2.2. Sample examination

Prior to surgery, 3 mL of peripheral venous blood was collected from each patient in a Vacutainer test tube and immediately transported to the laboratory. After spontaneous precipitation for 20 min, each blood sample was centrifuged at 3000 rpm for 10 min, and the serum was separated into two aliquots. One aliquot was stored at −80 °C for the later analysis of IL-6 serum concentration, namely with an enzyme-linked immunosorbent assay (ELISA) kit (catalog no. E0090Hu) and reagents from the Bioassay Technology Laboratory (Shanghai, China) according to the manufacturer's instructions [4,14]. The other aliquot was tested for CRP serum level on the day of sampling, namely with an ELISA kit (reference no. CAN-CRP-4360) from Diagnostics Biochem Canada Inc. (Ontario, Canada) according to the manufacturer's instructions [[15], [16], [17]]. Measurements of IL-6 concentration were expressed in picograms per milliliter (pg/mL) and of CRP serum level in milligrams per liter (mg/L).

2.3. Statistical analysis

Data were divided based on type and presented as graphs and tables. The Statistical Package for the Social Sciences for Windows (version 23.0; IBM Corp, Armonk, NY) was used to determine how IL-6 and CRP levels related to the stage and grade of differentiation. Data were analyzed using the Kruskal–Wallis test plus Mann–Whitney test to assess the difference in median levels of IL-6 and CRP at each stage and differentiation of CRC. Spearman's rank correlation test was administered to assess the correlation between variable levels of serum IL-6 and CRP with the stage and differentiation of CRC. Last, data were analyzed with a one-way ANOVA, followed by a multiple comparisons test using least significance difference (LSD). All p values less than .05 were considered to be statistically significant.

3. Results

3.1. Sample characteristics

Data analysis was conducted on 46 patients with CRC, all 21–72 years of age, most of whom were male (63.0%) and at least 50 years old (73.9%). As shown in Table 1, plasma IL-6 levels were 0.5–62.1 pg/mL (Mean = 15.27 ± 15.01), while plasma CRP levels were 2.4–71.4 mg/L (M = 21.70 ± 17.74).

Table 1.

Descriptive statistics of the sample by age, IL-6 level, and CRP level (N = 46).

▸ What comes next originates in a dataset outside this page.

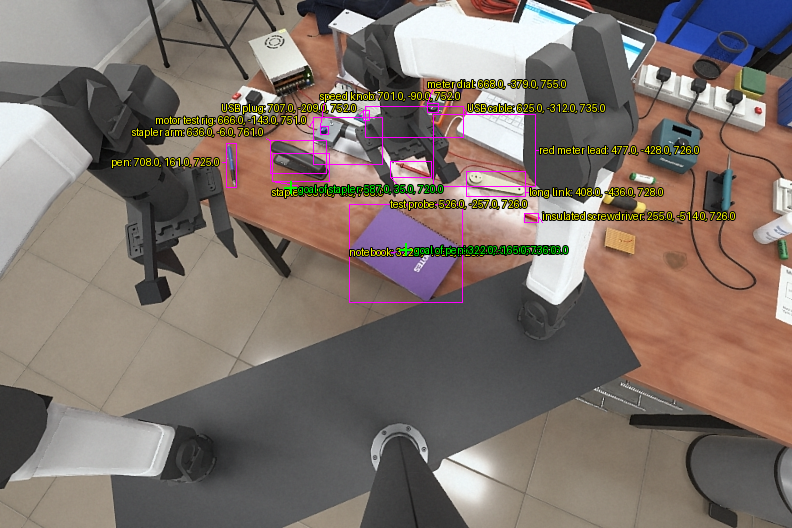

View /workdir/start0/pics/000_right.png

Variable Min. Max. Mean SD
Age (years) 21 72 54.41 11.09
IL-6 (pg/mL) 0.5 62.1 15.27 15.01
CRP (mg/L) 2.4 71.4 21.70 17.74

In the sample, the greatest number of participants had CRC in stage III (45.7%), while the most common degree of cell differentiation was good (47.8%), as detailed in Table 2.

Table 2.

Distribution of sex, age, stage of CRC, and grade of differentiation in the sample (N = 46).

Variable n %
Sex Male 29 63.0
Female 17 37.0
Age <50 years 12 26.1
≥50 years 34 73.9
Stage II 12 26.0
III 21 45.7
IV 13 28.3
Grade of differentiation Good 13 28.3
Moderate 22 47.8
Poor 11 23.9

3.2. Relationship between stage of CRC and plasma IL-6 and CRP levels

Data analysis revealed a positive correlation between plasma IL-6 levels and stage of CRC, with a Spearman's correlation coefficient of r = 0.396 (p = .003). Results of the Kruskal–Wallis difference test also showed that plasma IL-6 levels among patients with stage IV (median = 25.80) were higher than those among patients with stage III (8.40) and stage II (4.45) of the disease (p = .019), as shown in Table 3.

Table 3.

Relationship between plasma IL-6 levels and stage of CRC.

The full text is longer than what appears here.